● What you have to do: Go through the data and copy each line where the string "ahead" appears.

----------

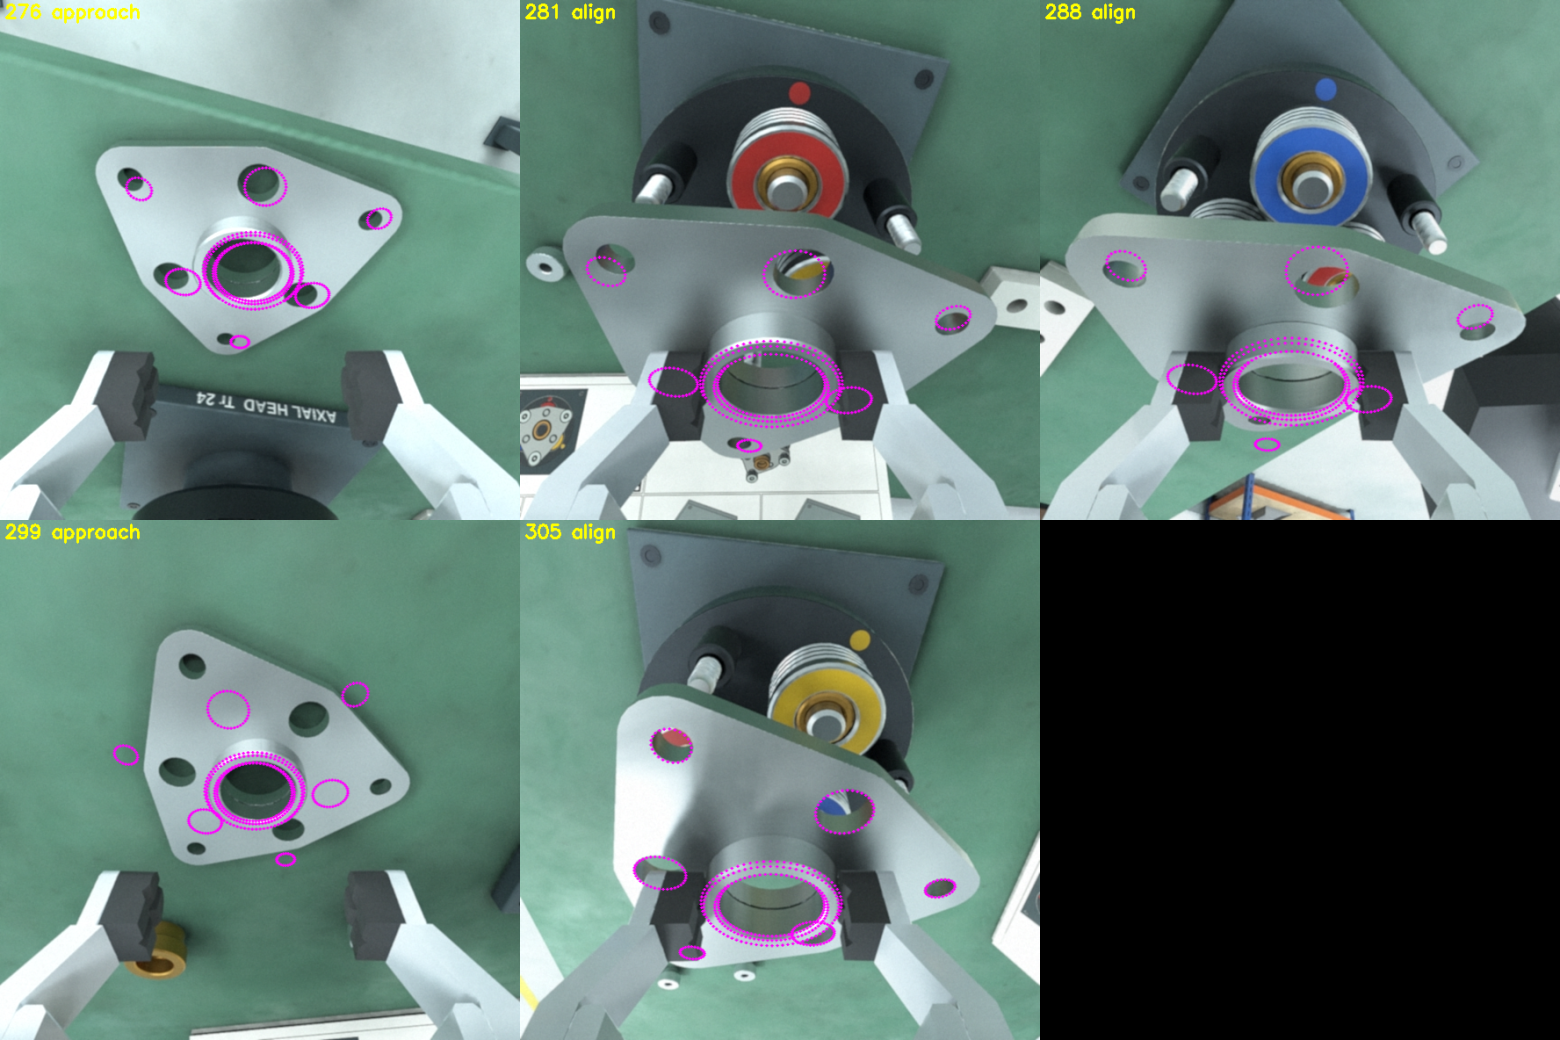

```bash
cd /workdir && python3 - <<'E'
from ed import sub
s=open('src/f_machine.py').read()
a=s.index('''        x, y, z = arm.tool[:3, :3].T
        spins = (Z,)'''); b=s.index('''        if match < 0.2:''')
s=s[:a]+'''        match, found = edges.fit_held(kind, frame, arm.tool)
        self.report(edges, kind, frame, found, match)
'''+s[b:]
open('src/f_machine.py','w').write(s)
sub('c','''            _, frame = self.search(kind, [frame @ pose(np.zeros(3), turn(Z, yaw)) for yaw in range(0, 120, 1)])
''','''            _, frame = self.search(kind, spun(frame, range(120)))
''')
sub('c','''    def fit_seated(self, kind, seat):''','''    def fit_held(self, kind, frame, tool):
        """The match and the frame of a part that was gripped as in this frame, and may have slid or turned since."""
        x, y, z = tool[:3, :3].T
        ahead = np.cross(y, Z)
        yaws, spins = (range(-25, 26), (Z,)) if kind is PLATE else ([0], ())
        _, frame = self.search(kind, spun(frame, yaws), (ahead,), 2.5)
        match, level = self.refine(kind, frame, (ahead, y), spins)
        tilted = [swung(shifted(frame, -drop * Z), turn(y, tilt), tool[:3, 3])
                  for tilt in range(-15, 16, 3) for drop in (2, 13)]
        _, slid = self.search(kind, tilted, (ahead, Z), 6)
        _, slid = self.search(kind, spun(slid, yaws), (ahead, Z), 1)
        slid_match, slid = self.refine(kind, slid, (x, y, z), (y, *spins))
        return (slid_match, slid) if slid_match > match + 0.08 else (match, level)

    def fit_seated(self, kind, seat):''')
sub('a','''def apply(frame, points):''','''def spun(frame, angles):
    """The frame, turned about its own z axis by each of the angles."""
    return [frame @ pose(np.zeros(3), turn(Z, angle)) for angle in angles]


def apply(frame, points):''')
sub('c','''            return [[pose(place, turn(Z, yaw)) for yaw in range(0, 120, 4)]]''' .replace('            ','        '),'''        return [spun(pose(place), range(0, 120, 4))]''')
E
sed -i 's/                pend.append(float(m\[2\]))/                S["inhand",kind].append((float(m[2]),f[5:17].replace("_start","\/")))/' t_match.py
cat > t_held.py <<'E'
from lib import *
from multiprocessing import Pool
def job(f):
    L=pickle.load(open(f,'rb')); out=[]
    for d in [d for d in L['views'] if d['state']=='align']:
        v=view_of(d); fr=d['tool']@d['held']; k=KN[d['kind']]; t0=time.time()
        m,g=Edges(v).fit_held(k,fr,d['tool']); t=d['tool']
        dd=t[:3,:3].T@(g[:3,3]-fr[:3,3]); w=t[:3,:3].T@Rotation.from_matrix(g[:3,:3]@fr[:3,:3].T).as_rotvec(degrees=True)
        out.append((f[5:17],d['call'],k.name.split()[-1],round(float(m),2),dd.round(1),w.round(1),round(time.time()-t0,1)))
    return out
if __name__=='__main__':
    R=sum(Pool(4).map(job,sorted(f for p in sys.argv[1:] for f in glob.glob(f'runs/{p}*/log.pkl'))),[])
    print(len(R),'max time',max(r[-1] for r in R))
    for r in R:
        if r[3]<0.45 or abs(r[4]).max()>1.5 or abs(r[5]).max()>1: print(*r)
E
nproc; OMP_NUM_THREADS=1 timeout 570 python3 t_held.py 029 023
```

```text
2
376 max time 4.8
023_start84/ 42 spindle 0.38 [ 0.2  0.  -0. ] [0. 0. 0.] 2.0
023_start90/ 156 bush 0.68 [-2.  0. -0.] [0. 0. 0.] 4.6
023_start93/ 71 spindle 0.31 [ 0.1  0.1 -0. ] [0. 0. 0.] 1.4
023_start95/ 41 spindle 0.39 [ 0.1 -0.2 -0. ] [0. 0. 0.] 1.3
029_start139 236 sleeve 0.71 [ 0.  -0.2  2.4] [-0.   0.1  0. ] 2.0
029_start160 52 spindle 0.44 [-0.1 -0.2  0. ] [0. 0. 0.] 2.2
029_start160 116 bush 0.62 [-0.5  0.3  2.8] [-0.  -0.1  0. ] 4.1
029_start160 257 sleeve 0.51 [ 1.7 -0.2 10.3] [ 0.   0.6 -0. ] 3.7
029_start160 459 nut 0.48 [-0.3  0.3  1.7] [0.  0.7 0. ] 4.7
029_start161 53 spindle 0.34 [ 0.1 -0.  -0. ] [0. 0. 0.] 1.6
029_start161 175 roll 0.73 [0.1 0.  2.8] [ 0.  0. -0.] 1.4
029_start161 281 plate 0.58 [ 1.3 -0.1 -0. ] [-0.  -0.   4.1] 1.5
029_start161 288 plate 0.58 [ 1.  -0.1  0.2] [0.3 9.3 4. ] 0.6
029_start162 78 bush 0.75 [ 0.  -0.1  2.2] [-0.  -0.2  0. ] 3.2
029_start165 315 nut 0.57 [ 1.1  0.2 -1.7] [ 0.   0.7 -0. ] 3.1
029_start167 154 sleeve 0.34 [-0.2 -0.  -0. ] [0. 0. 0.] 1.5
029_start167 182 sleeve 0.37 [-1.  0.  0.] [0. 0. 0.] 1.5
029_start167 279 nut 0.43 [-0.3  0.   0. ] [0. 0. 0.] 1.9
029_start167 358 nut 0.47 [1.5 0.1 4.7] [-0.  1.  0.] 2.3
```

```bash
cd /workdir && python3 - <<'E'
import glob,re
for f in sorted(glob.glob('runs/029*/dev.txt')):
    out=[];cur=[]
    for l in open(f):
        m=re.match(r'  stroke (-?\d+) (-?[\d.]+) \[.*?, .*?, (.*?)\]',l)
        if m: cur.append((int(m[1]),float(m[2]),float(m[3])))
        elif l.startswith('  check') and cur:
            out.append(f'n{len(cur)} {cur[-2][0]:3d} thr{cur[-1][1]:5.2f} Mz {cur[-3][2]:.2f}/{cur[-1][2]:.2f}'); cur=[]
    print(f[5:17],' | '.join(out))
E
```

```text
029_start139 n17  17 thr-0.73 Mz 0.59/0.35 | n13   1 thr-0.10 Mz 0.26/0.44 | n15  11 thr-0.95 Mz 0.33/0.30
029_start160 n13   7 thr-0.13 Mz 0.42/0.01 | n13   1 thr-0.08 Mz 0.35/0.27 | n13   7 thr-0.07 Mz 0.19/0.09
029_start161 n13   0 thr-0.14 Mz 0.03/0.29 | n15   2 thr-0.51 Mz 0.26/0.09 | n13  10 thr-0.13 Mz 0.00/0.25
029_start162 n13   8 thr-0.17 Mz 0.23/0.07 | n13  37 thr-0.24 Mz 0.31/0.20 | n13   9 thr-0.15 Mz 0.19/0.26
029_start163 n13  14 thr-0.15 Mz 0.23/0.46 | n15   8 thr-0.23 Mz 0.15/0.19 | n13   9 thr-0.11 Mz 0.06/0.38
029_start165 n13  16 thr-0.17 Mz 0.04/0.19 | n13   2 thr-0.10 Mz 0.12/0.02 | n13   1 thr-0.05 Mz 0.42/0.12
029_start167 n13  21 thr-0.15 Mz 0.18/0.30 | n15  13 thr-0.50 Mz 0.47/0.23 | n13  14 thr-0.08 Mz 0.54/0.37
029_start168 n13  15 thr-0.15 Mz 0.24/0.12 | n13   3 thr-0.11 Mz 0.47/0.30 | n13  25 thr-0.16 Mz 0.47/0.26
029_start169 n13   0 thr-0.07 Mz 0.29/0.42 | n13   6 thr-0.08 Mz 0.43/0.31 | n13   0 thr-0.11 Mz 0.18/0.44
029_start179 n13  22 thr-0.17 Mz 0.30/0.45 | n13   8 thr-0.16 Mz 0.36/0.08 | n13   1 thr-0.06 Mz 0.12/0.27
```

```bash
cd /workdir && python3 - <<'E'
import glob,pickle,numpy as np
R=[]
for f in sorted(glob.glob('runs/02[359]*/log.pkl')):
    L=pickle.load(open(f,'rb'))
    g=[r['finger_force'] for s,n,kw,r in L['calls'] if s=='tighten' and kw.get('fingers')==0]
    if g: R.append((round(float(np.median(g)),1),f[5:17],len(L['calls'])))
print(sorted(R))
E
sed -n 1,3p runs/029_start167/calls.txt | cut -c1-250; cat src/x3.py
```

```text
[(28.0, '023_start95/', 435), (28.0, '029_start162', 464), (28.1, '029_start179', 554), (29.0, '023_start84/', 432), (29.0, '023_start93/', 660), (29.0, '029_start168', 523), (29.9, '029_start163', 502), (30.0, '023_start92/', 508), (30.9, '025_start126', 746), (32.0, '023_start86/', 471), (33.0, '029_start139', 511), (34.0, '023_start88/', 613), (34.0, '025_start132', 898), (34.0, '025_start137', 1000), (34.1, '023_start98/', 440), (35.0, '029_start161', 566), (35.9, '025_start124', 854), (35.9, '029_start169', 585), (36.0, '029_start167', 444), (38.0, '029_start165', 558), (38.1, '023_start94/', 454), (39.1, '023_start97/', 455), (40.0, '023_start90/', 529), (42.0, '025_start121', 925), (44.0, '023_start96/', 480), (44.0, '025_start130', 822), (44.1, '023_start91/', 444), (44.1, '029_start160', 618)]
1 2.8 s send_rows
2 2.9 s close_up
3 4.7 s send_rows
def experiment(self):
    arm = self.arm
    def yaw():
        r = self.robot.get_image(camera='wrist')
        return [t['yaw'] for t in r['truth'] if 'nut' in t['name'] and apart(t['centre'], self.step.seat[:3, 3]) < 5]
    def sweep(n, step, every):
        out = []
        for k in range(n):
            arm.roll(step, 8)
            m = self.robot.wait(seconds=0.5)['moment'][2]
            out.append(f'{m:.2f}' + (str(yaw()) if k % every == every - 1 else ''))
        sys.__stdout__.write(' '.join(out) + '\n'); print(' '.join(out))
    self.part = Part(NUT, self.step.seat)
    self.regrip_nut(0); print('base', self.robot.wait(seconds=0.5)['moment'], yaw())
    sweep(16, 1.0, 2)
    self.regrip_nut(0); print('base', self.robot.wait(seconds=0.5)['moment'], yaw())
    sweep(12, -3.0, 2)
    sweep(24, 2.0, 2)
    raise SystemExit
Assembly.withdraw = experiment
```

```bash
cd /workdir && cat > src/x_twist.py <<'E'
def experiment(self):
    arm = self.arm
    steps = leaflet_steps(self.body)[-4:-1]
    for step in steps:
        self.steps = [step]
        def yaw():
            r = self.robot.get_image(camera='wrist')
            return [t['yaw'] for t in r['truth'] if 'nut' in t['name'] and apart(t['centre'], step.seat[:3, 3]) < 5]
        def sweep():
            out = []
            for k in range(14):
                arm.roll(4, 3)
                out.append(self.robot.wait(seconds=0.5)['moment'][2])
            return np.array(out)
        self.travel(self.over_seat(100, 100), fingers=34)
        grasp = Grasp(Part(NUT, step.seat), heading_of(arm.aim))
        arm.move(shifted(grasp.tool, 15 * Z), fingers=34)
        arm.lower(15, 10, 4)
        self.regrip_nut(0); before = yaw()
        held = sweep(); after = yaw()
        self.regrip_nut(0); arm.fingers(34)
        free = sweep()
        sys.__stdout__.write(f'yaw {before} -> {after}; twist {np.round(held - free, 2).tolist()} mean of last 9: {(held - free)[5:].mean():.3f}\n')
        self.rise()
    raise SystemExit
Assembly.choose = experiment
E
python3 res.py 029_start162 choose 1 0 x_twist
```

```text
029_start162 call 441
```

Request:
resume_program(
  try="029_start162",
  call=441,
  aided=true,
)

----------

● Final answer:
        ahead = np.cross(y, Z)
        _, frame = self.search(kind, spun(frame, yaws), (ahead,), 2.5)
        match, level = self.refine(kind, frame, (ahead, y), spins)
        _, slid = self.search(kind, tilted, (ahead, Z), 6)
        _, slid = self.search(kind, spun(slid, yaws), (ahead, Z), 1)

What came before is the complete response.